Fresh Rebuild; not starting

-

ClarkDart70

Street Machines Limited
Joined
Mar 17, 2011
Messages
317
Reaction score
2
Location
Plainfield, IN
Alrighty, I just put it all back in. The timing is set at top dead center with the ditributor rotor set at plug 1. I have spark and fuel. She'll turn over but she won't fire. Anything anyone can think of I might be overlooking?
 
You say TDC. Do you have it TDC on #1 cylinder, compression stroke? To verify, pull #1 plug, insert finger in hole, bump it over until you feel pressure trying to push your finger out. Then double check for rotor position, make sure it's pointing to #1 on the cap. You might also want to make sure the rotor is turning when you bump it over as well. Let us know what you find.
 
Got it to fire. Had to move all the plug wire one spot counter clockwise on the cap. Now my only issue seems to be a cooling issue.... my upper radiator hose gets super hot and the lower is cold. Does that sound like a thermostat not opening up or my pump isn't pumping?
 
Easy way to check, pop the thermostat out and drop it in boiling water. If you see it open it's not the t-stat. My demon was the same way when I ran it after a long time sitting and it just worked itself out when it got hot finally... I just think it didn't run long enough so the heat was all just collecting in there. But check that t-stat anyways and you'll be sure
 
I'm also going to try to burp the system to see if I have an air pocket in there.
My real concern is I had some lower end chatter at start up... it almost sounded like a flywheel bolt banging on something as it rotated. Anyways, I jacked the front end up to look under it just to make sure I didnt blow a seal out and as soon as the front end came up a foot the noise went away. What do you guys think about that? Its really quiet now and idles super smooth. The timing mark holds steady with a light on it.
My buddy thinks the pump might have just delayed priming up pressure right away.

Everything is torqued to spec.
All fluids are to fill lines.

It only made noise at start up.
 
Might have been hydraulic lifter(s) not pumped up?
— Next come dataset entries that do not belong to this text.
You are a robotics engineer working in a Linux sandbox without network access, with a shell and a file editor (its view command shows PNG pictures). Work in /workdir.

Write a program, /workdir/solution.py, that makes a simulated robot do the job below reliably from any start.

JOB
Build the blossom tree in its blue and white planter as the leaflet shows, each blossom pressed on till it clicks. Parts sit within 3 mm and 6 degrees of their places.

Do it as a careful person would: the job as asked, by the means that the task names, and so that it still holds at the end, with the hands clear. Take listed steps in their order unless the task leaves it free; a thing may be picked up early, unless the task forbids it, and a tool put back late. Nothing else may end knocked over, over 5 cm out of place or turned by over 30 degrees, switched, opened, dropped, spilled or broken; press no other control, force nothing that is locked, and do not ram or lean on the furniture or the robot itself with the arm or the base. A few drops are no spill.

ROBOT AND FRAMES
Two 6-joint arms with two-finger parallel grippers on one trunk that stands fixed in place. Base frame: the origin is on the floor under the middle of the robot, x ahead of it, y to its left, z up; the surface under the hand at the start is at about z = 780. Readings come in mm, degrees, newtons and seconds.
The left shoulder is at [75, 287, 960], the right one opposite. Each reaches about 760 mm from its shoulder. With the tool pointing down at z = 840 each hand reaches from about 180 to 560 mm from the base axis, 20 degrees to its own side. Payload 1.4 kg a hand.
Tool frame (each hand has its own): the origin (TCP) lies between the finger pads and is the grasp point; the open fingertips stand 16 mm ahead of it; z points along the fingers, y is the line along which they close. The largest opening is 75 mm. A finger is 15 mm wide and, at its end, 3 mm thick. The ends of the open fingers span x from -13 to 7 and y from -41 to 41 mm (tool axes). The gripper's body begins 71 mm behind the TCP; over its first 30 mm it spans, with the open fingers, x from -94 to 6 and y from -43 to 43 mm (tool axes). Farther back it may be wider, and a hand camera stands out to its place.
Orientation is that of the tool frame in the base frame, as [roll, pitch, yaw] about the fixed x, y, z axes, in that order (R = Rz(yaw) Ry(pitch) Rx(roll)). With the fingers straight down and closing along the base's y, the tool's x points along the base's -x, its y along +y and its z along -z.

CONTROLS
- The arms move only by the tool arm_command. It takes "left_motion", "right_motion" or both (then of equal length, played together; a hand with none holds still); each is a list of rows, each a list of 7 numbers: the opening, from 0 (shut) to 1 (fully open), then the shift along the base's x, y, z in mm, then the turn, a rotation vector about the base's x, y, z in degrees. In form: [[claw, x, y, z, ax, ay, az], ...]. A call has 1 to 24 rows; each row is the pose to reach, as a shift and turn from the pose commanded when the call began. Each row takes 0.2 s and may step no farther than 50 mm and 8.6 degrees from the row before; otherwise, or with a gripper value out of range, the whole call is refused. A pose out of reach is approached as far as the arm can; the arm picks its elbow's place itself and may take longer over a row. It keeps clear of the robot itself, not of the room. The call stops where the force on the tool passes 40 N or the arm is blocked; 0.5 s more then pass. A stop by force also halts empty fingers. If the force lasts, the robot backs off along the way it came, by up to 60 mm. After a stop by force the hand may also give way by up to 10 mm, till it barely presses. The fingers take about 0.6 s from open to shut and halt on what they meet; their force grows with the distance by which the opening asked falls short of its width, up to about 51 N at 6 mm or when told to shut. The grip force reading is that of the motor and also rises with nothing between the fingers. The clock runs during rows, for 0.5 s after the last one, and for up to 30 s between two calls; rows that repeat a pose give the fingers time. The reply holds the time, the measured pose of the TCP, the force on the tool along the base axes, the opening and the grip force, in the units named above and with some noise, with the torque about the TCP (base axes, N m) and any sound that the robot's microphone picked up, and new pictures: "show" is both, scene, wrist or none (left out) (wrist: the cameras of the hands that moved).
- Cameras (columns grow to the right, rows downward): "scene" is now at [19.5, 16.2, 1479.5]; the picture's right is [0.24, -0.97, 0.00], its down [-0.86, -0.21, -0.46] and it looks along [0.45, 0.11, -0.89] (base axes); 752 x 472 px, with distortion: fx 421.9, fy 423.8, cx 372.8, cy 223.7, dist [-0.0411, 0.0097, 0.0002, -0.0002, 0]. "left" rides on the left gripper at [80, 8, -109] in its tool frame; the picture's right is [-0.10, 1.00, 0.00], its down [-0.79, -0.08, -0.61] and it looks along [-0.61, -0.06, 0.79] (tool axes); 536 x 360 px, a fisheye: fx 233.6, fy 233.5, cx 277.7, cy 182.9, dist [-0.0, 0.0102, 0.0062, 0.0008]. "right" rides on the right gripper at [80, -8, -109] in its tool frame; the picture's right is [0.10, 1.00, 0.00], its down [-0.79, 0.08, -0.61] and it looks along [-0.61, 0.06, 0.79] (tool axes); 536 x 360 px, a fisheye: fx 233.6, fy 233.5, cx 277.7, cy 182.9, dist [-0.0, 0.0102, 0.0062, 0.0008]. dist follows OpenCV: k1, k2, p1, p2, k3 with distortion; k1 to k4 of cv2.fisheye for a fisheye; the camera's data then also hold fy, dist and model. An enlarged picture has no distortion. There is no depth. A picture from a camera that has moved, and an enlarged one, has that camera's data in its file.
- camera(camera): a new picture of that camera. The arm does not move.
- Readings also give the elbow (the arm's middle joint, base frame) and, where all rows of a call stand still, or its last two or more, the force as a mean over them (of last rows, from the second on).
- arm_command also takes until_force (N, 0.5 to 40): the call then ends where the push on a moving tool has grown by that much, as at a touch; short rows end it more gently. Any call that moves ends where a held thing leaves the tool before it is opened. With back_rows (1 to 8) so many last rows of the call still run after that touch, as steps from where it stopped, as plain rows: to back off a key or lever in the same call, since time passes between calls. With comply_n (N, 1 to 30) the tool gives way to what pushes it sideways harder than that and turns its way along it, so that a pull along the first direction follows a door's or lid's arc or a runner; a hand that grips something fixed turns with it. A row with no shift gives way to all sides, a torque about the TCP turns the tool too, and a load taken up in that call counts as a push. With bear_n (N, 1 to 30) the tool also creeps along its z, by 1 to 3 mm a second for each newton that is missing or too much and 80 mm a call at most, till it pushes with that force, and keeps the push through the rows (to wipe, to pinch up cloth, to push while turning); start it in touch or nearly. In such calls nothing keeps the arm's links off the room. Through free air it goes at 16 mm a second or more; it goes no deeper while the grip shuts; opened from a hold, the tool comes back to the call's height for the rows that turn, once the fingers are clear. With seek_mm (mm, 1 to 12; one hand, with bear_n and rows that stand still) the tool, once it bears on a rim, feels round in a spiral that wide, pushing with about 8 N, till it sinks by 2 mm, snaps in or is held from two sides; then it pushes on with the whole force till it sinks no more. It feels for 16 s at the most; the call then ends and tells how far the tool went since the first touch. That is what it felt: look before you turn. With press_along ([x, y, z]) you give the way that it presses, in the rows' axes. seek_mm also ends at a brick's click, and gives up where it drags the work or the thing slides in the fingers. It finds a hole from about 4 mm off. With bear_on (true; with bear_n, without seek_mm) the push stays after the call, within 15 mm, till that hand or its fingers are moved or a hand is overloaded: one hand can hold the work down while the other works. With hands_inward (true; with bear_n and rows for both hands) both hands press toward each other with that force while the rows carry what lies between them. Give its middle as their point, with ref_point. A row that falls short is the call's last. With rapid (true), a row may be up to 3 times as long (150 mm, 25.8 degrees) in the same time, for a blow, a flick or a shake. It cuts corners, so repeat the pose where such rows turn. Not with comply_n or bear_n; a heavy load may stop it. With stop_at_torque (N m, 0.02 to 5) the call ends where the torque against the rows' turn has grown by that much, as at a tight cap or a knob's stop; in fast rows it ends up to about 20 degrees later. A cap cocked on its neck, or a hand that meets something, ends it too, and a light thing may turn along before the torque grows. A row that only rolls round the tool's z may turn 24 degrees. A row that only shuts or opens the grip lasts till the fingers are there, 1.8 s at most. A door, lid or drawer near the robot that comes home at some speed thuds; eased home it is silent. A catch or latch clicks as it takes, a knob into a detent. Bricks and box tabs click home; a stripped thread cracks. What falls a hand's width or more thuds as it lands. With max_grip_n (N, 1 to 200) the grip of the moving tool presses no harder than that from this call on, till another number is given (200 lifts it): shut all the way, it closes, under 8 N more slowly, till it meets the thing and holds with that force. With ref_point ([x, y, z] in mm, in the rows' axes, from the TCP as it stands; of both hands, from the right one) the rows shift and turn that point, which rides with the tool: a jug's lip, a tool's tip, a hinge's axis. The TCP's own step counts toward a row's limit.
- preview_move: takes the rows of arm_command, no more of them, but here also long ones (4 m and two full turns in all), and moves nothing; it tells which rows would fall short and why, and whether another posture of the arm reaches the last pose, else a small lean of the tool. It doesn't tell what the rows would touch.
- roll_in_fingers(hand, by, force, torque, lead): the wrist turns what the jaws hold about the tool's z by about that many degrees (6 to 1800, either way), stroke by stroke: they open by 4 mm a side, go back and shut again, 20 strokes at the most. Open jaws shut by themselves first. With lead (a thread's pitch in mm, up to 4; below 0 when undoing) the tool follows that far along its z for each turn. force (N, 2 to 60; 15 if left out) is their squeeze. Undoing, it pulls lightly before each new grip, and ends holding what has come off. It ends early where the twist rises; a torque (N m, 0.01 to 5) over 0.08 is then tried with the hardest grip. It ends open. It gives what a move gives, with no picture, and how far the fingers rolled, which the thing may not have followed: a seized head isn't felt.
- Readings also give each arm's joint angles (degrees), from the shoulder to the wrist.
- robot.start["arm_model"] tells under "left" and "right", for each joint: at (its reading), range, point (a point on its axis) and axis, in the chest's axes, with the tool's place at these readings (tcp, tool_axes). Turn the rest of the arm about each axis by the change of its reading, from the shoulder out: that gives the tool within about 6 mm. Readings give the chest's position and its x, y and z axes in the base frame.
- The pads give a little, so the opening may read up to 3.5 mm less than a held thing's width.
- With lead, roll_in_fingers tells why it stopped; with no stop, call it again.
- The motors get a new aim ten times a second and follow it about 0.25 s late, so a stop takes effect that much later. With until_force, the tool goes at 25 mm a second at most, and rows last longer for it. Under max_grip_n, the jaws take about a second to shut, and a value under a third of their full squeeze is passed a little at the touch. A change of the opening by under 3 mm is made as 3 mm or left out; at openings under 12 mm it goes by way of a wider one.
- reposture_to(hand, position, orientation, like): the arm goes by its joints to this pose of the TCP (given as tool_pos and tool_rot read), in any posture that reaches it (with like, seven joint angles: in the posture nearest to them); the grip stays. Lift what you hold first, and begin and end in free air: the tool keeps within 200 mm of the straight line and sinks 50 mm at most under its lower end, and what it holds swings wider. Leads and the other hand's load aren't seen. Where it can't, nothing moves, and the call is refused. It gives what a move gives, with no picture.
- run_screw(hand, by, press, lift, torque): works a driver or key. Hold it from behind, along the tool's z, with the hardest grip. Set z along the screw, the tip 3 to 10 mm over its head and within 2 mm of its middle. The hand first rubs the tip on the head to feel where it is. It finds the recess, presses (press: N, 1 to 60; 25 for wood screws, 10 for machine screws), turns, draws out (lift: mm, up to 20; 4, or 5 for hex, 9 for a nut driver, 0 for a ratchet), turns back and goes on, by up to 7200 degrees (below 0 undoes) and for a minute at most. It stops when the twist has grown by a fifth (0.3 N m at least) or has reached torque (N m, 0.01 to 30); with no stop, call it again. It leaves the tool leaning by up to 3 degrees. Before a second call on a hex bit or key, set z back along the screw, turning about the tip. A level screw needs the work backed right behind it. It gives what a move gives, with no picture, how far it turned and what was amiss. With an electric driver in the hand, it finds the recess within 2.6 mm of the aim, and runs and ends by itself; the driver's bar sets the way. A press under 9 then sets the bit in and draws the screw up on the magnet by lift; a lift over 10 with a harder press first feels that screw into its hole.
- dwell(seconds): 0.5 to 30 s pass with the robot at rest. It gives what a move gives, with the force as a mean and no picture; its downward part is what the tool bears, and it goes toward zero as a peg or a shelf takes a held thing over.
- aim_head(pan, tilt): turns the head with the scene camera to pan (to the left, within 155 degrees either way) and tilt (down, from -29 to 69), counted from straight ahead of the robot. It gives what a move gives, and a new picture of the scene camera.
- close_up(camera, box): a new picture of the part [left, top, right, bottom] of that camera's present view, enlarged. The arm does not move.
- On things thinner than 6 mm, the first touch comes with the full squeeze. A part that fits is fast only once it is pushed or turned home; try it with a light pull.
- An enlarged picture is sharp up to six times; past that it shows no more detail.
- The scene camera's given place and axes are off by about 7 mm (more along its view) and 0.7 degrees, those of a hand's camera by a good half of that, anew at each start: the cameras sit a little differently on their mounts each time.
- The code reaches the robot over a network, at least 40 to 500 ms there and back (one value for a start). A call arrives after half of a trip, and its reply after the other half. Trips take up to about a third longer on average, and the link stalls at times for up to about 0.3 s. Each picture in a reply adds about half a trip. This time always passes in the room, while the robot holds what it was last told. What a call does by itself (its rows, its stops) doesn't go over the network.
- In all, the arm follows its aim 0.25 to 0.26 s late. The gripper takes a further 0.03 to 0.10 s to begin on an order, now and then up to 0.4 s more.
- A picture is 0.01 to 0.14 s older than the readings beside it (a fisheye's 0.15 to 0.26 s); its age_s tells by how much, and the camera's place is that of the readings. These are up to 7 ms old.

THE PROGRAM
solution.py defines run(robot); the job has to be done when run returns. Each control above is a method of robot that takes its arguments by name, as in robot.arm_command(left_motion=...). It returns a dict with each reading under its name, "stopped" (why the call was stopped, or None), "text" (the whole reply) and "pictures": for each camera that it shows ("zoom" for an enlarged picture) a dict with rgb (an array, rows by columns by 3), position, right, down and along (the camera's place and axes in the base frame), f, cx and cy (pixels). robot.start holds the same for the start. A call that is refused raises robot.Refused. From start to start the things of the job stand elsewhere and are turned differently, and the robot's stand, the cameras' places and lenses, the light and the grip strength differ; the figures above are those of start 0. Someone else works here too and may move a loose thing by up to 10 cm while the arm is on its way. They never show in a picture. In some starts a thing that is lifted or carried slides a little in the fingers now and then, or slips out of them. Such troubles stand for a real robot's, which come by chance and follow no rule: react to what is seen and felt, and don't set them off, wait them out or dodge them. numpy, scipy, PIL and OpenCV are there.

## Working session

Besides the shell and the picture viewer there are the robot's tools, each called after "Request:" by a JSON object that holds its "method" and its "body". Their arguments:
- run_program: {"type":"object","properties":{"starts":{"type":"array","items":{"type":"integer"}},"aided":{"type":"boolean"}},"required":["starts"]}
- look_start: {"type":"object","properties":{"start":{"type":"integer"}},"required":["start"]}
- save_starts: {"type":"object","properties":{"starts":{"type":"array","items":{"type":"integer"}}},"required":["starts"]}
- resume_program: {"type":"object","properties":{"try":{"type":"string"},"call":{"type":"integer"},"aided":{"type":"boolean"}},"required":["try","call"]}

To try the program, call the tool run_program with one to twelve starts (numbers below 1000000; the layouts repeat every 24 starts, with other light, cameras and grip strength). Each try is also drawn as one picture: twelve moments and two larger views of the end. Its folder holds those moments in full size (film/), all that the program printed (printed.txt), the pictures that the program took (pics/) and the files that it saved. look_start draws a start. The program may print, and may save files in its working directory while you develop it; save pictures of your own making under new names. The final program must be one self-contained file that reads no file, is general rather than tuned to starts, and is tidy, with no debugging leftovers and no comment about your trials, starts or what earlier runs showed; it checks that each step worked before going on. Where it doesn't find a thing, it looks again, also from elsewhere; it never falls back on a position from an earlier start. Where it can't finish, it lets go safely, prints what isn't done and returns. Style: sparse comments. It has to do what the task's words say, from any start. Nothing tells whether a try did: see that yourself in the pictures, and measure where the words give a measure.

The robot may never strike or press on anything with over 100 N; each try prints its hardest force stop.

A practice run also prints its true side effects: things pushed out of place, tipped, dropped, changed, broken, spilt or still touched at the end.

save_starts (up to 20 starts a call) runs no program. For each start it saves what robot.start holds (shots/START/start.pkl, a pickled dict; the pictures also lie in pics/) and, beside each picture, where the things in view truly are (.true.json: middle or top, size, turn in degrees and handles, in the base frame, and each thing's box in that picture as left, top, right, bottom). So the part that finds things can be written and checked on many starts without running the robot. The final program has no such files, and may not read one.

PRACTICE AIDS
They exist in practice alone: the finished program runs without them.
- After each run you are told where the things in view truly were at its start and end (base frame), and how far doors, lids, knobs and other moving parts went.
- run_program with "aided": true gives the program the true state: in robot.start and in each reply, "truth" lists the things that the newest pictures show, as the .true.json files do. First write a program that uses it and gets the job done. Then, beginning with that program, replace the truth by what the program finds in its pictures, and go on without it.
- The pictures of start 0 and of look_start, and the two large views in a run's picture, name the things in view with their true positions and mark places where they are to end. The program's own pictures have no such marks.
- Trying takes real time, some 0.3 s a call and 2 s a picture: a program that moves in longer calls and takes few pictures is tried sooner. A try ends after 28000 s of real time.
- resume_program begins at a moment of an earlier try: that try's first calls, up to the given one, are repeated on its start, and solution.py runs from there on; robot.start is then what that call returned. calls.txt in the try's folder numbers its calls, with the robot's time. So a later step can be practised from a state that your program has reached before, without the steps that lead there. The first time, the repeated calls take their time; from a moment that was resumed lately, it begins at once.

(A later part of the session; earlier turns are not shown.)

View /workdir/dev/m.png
The lower end should NEVER make noise.

For the record you do NOT set timing at TDC for a start up
 
Learn to set timing "static" where you want it to run.

1 Determine compression stroke. The timing mark comes up "for no1" and again "for no6" If the valve covers are off, bring the marks up about where you want the timing, say, 10 BTC or so, and look at the valves. When both no1 valves are closed, that is the correct stroke for no1 to fire

1A Alternatively, pull no1 plug, stick your finger in the hole, and bump the engine until you START to feel compression. You may have to do this a couple of revolutions to get the "feel" of it. Immediately after you start to feel compression, wrench the engine slowly to bring the marks to "where you want timing" IE 10BTC or so

2 NOW drop your dist. in, rotor pointing to no1 plug tower. I always scribe the top rim of the dist. body so I know where this is with the cap off.

A Next, rotate the dist. RETARDED (CW on SB, CCW on B/ RB engines)

B Next, slowly bring the dist back ADVANCED. If you have points, watch for the points to open, using a test lamp across the points. If you have electronic dist, bring the dist until the reluctor tip lines up with the center of the pickup coil.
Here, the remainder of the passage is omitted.